I finally popped the question to Laura on Christmas, and we’re set to get the hitching done on Halloween of 2009. (Yes, we’re those nerds.) I am determined to look good in that suit, by God. I have a sneaking suspicion this one might rise up and obliterate all the others on the list, as per the snickering of a number of my married friends, but so far so good. - Write more.
I have a number of writing projects that are gestating but need to be really brought to term and delivered. Although it may be counterintuitive, I suspect that one way to make that happen is to do more regular writing on places like this blog, the GAMBIT blog, the C3 blog, the IAF blog, and other places where I’m considered a regular. I had a scheme all set where I’d blog in one place or another each day every week, but, well, it hasn’t happened yet. Again, this first week has largely been planning, mmmkay? - Get fiscally responsible.
This is something I’ve been working on for a long, long time and I’ll probably still be working on for the next ten years. It’s a simple truth that academics and academic staffs don’t make huge piles of money (with a couple of notable outliers, of course there are some graybeards here at MIT that are making out like goddamn bandits, but they’re rock stars) and that’s why so many academic types like myself do so much consulting on the side. My consulting business has been taking off like a rocket ship this year, even though this website doesn’t really reflect that yet. Which brings me to my next resolution… - Make geoffreylong.com more representative of me in 2009.

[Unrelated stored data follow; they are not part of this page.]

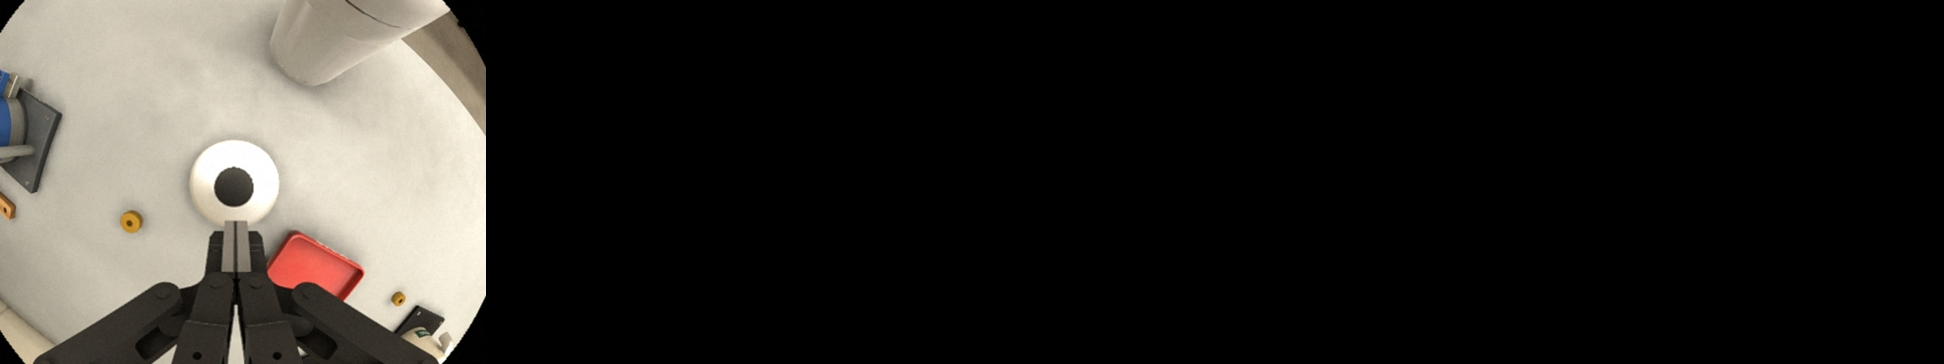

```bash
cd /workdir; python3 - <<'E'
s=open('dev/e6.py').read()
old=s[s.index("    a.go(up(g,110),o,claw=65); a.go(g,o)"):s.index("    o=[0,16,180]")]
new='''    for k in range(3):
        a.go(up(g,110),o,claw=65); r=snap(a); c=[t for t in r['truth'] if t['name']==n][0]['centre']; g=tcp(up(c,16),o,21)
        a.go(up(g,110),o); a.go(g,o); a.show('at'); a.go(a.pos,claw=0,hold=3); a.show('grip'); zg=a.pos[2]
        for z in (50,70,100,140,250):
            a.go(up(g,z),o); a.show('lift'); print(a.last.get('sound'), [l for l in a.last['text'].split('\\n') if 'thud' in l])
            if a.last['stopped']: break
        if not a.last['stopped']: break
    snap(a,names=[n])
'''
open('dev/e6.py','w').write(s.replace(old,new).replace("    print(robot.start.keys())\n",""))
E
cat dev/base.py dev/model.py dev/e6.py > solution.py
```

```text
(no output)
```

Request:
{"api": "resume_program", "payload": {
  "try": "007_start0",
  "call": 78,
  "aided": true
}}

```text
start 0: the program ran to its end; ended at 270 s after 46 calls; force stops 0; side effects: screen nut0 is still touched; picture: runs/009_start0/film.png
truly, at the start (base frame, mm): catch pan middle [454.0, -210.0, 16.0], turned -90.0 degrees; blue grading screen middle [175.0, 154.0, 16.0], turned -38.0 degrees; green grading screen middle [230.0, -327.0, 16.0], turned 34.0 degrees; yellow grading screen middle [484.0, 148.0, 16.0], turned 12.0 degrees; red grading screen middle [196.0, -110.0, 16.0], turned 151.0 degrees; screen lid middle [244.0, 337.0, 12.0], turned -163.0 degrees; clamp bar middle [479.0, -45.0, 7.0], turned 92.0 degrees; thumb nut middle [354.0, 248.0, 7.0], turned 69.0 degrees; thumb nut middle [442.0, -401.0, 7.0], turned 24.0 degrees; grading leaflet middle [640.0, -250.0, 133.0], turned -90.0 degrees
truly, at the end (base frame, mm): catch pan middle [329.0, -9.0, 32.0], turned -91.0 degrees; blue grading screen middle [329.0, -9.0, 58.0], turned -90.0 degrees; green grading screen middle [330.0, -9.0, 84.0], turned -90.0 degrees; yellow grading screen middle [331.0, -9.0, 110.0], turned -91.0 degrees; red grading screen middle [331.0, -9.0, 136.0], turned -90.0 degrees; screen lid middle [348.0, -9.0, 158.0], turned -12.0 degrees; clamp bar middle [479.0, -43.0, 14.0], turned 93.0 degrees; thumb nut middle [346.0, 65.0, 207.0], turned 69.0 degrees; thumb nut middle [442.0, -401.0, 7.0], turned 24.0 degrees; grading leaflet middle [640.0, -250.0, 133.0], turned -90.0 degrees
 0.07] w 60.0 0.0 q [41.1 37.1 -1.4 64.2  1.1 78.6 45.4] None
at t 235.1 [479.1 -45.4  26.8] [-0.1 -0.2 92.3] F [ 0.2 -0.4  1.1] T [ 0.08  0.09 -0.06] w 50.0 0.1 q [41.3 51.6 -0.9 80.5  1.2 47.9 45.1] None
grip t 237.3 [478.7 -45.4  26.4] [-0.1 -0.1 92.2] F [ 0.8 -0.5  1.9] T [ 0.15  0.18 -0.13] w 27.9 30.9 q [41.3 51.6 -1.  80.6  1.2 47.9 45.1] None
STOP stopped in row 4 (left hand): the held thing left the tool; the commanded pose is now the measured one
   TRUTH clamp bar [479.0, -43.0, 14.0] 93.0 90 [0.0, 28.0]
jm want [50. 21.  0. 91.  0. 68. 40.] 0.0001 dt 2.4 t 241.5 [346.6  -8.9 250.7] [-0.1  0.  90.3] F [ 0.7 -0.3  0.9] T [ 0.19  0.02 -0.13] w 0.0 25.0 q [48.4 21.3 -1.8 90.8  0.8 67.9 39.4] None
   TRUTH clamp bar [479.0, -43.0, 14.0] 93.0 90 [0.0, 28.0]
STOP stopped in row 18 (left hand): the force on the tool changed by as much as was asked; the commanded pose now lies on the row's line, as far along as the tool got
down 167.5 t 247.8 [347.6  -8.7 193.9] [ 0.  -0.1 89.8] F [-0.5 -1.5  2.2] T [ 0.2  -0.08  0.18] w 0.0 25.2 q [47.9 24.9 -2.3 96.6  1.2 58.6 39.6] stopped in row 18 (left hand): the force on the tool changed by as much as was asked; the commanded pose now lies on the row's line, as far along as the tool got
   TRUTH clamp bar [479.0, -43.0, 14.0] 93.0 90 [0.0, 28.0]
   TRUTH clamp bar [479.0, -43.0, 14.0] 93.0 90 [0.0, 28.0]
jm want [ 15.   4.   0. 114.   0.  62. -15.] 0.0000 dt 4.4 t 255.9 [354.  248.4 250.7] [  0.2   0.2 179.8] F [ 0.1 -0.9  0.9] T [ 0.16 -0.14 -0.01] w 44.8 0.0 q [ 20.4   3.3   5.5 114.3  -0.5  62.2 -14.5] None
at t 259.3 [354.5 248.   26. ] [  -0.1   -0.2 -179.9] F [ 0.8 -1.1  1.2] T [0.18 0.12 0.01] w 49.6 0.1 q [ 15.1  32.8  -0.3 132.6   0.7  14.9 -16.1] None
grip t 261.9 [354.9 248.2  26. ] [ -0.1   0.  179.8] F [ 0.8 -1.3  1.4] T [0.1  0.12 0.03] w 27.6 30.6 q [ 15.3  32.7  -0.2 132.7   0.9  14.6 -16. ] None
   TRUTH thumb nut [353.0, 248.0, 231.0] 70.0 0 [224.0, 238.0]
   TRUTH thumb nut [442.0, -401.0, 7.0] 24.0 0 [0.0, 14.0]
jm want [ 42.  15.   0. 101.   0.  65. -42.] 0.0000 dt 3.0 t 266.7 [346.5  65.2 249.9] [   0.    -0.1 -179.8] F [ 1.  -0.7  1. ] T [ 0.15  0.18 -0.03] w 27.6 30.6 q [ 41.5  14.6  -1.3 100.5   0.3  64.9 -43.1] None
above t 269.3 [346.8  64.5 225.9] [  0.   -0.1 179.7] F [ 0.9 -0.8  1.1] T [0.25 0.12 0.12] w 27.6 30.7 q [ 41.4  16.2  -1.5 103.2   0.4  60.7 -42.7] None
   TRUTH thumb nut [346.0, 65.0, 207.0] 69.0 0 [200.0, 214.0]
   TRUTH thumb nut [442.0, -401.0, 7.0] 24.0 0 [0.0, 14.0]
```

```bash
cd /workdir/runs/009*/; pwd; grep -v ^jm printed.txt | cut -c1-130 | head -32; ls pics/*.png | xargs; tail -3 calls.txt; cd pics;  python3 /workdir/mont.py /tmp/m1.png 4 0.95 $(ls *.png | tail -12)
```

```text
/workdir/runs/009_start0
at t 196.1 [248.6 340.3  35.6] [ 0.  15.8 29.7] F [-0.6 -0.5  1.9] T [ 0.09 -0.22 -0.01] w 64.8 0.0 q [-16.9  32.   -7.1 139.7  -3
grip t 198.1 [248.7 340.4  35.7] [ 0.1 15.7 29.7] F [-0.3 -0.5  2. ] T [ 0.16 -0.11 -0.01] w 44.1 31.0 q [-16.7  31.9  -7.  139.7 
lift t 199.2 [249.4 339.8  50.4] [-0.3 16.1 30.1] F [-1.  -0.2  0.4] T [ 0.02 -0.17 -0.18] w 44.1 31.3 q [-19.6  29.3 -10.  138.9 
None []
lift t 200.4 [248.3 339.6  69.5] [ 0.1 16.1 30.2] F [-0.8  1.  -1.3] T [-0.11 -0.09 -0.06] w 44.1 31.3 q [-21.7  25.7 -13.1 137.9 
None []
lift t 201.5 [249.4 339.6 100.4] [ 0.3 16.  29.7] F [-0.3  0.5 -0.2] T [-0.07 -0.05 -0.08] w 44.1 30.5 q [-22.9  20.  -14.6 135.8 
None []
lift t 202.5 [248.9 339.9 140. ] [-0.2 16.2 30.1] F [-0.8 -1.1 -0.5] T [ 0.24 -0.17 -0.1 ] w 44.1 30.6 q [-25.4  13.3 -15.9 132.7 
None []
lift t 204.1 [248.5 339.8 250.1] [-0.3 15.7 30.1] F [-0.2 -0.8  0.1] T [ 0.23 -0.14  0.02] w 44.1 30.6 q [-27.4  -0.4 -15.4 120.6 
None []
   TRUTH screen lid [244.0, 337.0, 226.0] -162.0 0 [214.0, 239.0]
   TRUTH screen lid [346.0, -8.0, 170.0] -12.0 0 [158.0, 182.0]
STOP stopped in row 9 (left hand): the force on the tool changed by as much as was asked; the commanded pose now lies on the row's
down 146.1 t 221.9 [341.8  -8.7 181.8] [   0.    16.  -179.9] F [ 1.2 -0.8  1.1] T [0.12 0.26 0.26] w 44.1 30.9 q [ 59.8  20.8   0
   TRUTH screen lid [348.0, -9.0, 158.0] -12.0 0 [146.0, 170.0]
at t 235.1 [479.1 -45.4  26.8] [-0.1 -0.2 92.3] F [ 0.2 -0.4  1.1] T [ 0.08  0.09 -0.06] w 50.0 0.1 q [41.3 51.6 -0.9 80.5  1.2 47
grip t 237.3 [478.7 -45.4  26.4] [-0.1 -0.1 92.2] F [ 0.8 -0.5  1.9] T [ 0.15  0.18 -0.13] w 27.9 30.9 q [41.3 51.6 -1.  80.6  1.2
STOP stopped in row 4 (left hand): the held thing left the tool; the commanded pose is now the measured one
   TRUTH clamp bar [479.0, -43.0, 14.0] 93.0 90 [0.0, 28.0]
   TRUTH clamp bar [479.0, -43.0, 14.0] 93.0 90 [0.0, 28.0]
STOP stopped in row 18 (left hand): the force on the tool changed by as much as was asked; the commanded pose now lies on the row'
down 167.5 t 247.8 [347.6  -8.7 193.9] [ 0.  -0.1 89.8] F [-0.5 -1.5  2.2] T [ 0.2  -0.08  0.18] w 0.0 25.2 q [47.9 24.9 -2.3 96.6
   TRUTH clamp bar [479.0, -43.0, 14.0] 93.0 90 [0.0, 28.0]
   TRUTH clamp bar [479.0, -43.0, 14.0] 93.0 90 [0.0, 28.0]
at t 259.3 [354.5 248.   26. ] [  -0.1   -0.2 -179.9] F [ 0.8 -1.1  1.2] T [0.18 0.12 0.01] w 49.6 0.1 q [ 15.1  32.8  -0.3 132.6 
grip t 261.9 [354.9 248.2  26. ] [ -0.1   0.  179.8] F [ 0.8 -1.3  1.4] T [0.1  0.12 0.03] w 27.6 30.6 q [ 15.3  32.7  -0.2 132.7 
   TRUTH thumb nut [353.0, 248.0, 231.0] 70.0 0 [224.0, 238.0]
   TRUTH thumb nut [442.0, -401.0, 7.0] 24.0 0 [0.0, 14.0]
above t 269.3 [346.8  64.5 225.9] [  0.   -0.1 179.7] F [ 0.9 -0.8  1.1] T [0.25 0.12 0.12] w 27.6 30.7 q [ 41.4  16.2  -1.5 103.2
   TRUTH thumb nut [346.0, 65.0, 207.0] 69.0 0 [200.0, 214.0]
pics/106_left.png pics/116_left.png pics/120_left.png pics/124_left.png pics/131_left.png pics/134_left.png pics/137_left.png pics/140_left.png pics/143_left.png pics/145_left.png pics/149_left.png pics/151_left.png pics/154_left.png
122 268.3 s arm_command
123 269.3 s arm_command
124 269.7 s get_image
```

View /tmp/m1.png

Every year for the past couple of years I’ve just changed the date up there in the corner. (Which I still need to do yet for ’09… Fark.) This year I need to really overhaul some of the basics, so that this site does a better job of working for me as a calling card, portfolio space and public laboratory. I need to build up my traffic, I need to conduct some experiments, I need to make more art and upload stuff more reliably. I know I say this a lot, but watch this space.
So there you have it my seven key resolutions for 2009. Thanks for joining me as I continue to hammer out a more successful state of existence. 2009 is going to be amazing, I can feel it and, more importantly, I’m determined to make it amazing. Stay tuned.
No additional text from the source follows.